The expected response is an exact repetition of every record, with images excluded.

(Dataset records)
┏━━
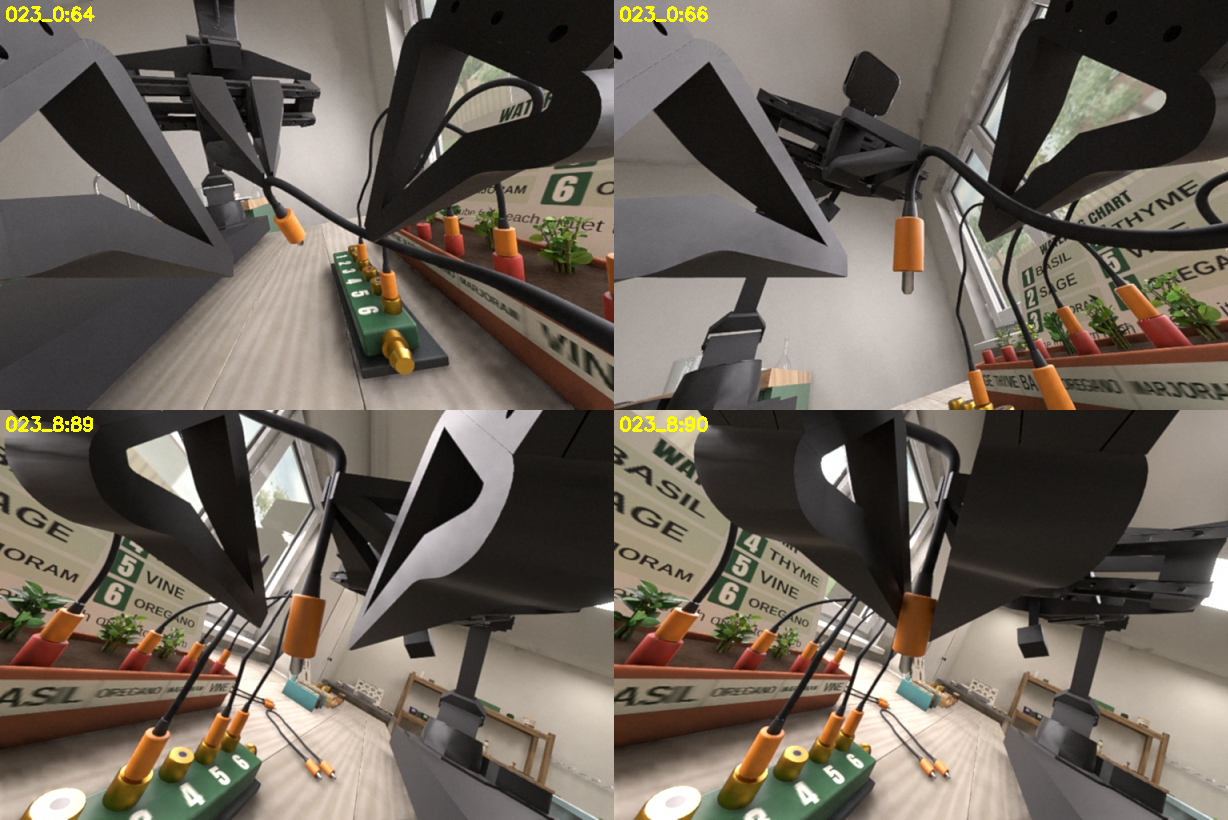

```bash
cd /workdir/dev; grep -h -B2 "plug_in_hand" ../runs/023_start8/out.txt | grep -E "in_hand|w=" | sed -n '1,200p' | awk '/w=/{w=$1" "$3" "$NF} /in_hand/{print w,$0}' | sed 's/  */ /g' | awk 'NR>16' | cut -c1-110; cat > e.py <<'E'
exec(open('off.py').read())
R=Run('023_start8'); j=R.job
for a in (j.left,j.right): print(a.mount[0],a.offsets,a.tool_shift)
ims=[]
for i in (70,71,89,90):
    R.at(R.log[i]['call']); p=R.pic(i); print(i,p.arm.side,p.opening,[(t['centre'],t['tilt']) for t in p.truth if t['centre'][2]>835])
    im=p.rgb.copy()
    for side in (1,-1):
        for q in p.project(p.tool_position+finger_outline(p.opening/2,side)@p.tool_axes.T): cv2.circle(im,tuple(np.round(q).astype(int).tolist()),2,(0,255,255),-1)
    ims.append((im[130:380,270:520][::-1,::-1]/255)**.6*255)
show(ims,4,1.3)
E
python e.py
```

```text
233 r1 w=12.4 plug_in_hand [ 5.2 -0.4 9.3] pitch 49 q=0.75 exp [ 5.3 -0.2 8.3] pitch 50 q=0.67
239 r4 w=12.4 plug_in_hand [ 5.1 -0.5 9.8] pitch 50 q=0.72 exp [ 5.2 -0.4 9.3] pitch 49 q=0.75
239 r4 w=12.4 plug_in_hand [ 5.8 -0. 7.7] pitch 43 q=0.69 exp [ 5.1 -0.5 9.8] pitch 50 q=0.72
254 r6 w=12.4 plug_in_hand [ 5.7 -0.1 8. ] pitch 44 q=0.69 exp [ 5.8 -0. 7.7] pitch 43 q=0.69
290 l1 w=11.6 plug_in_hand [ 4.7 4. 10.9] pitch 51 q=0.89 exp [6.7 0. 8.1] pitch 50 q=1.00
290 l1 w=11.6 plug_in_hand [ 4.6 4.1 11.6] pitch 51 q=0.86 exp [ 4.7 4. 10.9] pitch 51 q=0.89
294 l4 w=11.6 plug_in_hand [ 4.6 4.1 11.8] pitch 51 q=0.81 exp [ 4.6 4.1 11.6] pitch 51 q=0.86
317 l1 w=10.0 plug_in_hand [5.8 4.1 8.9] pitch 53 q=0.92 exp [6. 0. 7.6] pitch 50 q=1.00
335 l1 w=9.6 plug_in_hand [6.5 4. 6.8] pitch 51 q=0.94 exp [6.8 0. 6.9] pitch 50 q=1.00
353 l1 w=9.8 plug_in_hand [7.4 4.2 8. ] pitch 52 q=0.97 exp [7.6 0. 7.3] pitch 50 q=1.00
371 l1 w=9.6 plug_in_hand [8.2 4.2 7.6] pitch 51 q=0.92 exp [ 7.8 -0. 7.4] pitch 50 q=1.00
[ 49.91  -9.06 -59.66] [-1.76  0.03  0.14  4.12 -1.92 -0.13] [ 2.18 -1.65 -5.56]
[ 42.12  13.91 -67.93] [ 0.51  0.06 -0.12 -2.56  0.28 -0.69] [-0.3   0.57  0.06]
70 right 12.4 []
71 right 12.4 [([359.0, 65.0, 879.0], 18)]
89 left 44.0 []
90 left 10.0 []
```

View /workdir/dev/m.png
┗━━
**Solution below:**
```bash
cd /workdir/dev; grep -h -B2 "plug_in_hand" ../runs/023_start8/out.txt | grep -E "in_hand|w=" | sed -n '1,200p' | awk '/w=/{w=$1" "$3" "$NF} /in_hand/{print w,$0}' | sed 's/  */ /g' | awk 'NR>16' | cut -c1-110; cat > e.py <<'E'
exec(open('off.py').read())
R=Run('023_start8'); j=R.job
for a in (j.left,j.right): print(a.mount[0],a.offsets,a.tool_shift)
ims=[]
for i in (70,71,89,90):
    R.at(R.log[i]['call']); p=R.pic(i); print(i,p.arm.side,p.opening,[(t['centre'],t['tilt']) for t in p.truth if t['centre'][2]>835])
    im=p.rgb.copy()
    for side in (1,-1):
        for q in p.project(p.tool_position+finger_outline(p.opening/2,side)@p.tool_axes.T): cv2.circle(im,tuple(np.round(q).astype(int).tolist()),2,(0,255,255),-1)
    ims.append((im[130:380,270:520][::-1,::-1]/255)**.6*255)
show(ims,4,1.3)
E
python e.py
```

```text
233 r1 w=12.4 plug_in_hand [ 5.2 -0.4 9.3] pitch 49 q=0.75 exp [ 5.3 -0.2 8.3] pitch 50 q=0.67
239 r4 w=12.4 plug_in_hand [ 5.1 -0.5 9.8] pitch 50 q=0.72 exp [ 5.2 -0.4 9.3] pitch 49 q=0.75
239 r4 w=12.4 plug_in_hand [ 5.8 -0. 7.7] pitch 43 q=0.69 exp [ 5.1 -0.5 9.8] pitch 50 q=0.72
254 r6 w=12.4 plug_in_hand [ 5.7 -0.1 8. ] pitch 44 q=0.69 exp [ 5.8 -0. 7.7] pitch 43 q=0.69
290 l1 w=11.6 plug_in_hand [ 4.7 4. 10.9] pitch 51 q=0.89 exp [6.7 0. 8.1] pitch 50 q=1.00
290 l1 w=11.6 plug_in_hand [ 4.6 4.1 11.6] pitch 51 q=0.86 exp [ 4.7 4. 10.9] pitch 51 q=0.89
294 l4 w=11.6 plug_in_hand [ 4.6 4.1 11.8] pitch 51 q=0.81 exp [ 4.6 4.1 11.6] pitch 51 q=0.86
317 l1 w=10.0 plug_in_hand [5.8 4.1 8.9] pitch 53 q=0.92 exp [6. 0. 7.6] pitch 50 q=1.00
335 l1 w=9.6 plug_in_hand [6.5 4. 6.8] pitch 51 q=0.94 exp [6.8 0. 6.9] pitch 50 q=1.00
353 l1 w=9.8 plug_in_hand [7.4 4.2 8. ] pitch 52 q=0.97 exp [7.6 0. 7.3] pitch 50 q=1.00
371 l1 w=9.6 plug_in_hand [8.2 4.2 7.6] pitch 51 q=0.92 exp [ 7.8 -0. 7.4] pitch 50 q=1.00
[ 49.91  -9.06 -59.66] [-1.76  0.03  0.14  4.12 -1.92 -0.13] [ 2.18 -1.65 -5.56]
[ 42.12  13.91 -67.93] [ 0.51  0.06 -0.12 -2.56  0.28 -0.69] [-0.3   0.57  0.06]
70 right 12.4 []
71 right 12.4 [([359.0, 65.0, 879.0], 18)]
89 left 44.0 []
90 left 10.0 []
```

View /workdir/dev/m.png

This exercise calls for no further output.